KBRA’s April 16 action assigned AAA to Buncombe County General Obligation Bonds, Series 2026A and Taxable General Obligation Bonds, Series 2026B. It also assigned AA+ to the county’s Limited Obligation Bonds Series 2026A, Series 2026B and Taxable Series 2026C, and affirmed the county’s outstanding long-term ratings at AAA and AA+, respectively, with a stable outlook.

The county’s general obligation debt is tied directly to voters. Buncombe’s debt transparency materials say GO bonds are approved by referendum and backed by a promise to levy taxes enough to pay the debt service. That means strong credit can help keep the price of borrowing down, but it also gives county leaders room to choose how aggressively they use that capacity.

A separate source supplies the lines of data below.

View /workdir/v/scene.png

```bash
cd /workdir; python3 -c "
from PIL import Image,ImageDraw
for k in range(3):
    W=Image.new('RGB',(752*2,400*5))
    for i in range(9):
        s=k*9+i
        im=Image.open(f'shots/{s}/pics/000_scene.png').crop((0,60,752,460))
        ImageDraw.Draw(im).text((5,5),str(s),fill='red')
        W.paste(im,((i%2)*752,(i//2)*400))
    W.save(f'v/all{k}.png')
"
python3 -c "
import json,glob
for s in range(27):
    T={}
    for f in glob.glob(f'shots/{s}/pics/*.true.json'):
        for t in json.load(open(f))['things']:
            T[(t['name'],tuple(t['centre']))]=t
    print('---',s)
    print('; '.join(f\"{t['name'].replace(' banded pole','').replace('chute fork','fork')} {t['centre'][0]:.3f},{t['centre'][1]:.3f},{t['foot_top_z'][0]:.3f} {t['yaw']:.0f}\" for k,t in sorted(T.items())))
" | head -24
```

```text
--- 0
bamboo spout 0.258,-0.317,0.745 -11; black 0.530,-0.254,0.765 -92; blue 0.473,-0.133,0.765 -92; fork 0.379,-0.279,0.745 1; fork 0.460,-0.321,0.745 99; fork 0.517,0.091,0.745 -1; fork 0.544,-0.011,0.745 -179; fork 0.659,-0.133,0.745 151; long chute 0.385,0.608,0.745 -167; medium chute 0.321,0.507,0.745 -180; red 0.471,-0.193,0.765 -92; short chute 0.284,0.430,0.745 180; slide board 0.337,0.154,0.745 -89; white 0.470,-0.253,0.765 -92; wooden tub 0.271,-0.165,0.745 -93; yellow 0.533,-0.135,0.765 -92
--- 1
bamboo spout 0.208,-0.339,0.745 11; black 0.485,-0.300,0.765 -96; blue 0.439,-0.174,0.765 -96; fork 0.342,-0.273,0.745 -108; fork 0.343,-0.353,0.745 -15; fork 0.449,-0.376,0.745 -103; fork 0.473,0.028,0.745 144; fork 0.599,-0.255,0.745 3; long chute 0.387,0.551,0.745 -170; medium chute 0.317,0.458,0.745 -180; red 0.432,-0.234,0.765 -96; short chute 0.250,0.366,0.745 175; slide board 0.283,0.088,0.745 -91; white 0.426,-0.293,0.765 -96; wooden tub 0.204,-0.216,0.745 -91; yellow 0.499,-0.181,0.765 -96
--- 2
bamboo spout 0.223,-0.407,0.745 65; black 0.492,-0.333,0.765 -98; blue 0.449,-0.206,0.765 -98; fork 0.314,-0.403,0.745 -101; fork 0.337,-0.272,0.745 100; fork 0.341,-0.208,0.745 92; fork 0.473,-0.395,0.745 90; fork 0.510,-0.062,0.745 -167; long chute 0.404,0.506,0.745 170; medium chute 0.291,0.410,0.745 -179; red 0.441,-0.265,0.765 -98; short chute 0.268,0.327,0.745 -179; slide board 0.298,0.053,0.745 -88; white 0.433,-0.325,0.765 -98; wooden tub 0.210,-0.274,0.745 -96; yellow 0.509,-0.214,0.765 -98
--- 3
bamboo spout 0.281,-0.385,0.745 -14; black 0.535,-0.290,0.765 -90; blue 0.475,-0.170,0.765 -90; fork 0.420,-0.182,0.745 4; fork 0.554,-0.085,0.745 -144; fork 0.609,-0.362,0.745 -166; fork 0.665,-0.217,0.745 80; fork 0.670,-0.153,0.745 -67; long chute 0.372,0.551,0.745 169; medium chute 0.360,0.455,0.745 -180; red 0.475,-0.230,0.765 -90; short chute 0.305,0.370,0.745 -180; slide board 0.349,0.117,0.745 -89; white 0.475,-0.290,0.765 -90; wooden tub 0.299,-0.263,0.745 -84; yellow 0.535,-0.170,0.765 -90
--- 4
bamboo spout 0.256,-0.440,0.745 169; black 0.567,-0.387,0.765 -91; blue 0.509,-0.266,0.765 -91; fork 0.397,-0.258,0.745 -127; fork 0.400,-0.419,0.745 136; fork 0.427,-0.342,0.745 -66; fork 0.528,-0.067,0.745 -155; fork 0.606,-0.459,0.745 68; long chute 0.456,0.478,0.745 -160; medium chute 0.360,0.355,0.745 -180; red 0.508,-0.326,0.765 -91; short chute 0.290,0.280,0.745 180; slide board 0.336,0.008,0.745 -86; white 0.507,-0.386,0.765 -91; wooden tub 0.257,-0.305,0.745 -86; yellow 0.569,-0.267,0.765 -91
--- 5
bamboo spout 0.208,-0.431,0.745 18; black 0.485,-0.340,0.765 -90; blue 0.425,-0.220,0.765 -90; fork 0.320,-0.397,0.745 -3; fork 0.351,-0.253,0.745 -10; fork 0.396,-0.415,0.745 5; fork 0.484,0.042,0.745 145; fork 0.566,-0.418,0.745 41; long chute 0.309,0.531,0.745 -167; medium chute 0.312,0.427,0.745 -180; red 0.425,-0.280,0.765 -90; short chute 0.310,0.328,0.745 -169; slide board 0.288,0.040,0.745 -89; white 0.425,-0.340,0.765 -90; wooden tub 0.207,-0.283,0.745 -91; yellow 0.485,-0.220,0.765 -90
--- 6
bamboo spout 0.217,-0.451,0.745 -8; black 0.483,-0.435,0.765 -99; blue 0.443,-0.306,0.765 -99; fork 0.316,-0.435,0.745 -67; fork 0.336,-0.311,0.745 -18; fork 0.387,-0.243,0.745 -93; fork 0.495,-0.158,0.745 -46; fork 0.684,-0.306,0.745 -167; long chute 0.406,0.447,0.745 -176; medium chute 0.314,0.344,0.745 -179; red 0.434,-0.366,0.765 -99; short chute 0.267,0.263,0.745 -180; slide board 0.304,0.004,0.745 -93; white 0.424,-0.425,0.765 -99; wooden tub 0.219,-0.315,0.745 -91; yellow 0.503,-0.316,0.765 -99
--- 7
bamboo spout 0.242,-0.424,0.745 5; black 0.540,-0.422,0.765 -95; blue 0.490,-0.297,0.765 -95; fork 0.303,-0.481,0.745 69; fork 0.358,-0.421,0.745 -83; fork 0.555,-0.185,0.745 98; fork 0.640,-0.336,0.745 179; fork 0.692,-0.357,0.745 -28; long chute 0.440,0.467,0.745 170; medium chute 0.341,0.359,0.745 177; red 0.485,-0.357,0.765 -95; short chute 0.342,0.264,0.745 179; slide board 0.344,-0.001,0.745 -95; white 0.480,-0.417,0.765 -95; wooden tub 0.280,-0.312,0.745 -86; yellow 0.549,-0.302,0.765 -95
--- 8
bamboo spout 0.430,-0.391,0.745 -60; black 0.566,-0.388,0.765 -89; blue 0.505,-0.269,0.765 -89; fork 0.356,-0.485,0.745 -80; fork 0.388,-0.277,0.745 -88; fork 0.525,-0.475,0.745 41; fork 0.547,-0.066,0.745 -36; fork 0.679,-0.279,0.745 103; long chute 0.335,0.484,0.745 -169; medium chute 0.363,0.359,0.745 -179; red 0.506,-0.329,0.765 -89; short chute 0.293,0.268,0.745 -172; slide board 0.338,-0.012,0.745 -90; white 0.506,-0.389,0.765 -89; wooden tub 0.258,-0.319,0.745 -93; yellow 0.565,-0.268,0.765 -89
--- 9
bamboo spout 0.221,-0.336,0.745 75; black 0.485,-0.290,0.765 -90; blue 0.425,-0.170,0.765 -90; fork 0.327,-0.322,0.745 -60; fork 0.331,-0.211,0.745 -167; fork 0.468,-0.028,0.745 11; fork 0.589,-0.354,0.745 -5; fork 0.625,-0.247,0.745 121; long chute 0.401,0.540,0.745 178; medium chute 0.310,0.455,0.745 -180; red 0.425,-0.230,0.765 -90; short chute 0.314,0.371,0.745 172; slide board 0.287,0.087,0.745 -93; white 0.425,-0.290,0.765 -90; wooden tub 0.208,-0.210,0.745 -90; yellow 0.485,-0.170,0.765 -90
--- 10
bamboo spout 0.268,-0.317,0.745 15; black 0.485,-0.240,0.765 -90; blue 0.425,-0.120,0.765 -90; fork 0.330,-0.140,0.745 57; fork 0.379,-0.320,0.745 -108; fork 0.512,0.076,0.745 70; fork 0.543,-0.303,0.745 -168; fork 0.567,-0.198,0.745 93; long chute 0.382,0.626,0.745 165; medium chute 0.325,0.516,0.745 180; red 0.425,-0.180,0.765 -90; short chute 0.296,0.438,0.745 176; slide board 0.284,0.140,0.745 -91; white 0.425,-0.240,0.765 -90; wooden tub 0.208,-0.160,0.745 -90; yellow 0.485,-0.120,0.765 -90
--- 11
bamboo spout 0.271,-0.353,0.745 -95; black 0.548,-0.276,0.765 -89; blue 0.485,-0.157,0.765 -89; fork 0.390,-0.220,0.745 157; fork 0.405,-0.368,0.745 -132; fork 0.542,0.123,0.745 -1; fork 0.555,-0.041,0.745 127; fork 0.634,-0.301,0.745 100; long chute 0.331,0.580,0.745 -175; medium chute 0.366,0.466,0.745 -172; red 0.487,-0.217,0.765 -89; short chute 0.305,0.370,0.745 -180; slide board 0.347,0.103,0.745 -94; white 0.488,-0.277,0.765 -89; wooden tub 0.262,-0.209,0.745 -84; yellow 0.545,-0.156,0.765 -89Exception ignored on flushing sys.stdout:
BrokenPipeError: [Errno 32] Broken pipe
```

That question is especially important in a budget year shaped by Hurricane Helene. Buncombe County adopted a $433.1 million general fund budget for fiscal year 2025-26 and set the property tax rate at 54.66 cents per $100 of assessed value, based on an estimated $52.9 billion in taxable property and a 99.00% collection rate. County officials have said Helene left them facing an $11.4 million revenue loss, and earlier in 2025 staff projected a $20 million shortfall.

Even so, the county has kept moving on capital planning. Voters approved two bond measures on Nov. 8, 2022, a $30 million open space and greenways bond and a $40 million affordable housing bond. The open space measure won with 68.73% support, while the housing bond passed with 61.78%. County materials said the housing bond could cost typical households about $14 a year for 20 years.

County dashboards now show 16 projects approved across the housing and open space portfolios, and earlier reporting said roughly $30 million in bond money had helped fund 696 housing units. The Buncombe County Board of Commissioners also created the General Obligation Bonds Community Oversight Committee in August 2022 to add outside scrutiny from accounting, banking, housing, conservation and chamber representation.

With a seven-year capital improvement plan due to begin in fiscal year 2026 and a capital reserve built through annual General Fund transfers, Buncombe’s credit strength gives it options. The real test is whether county leaders use that strength to lower long-term costs for residents or to add more debt with little immediate return.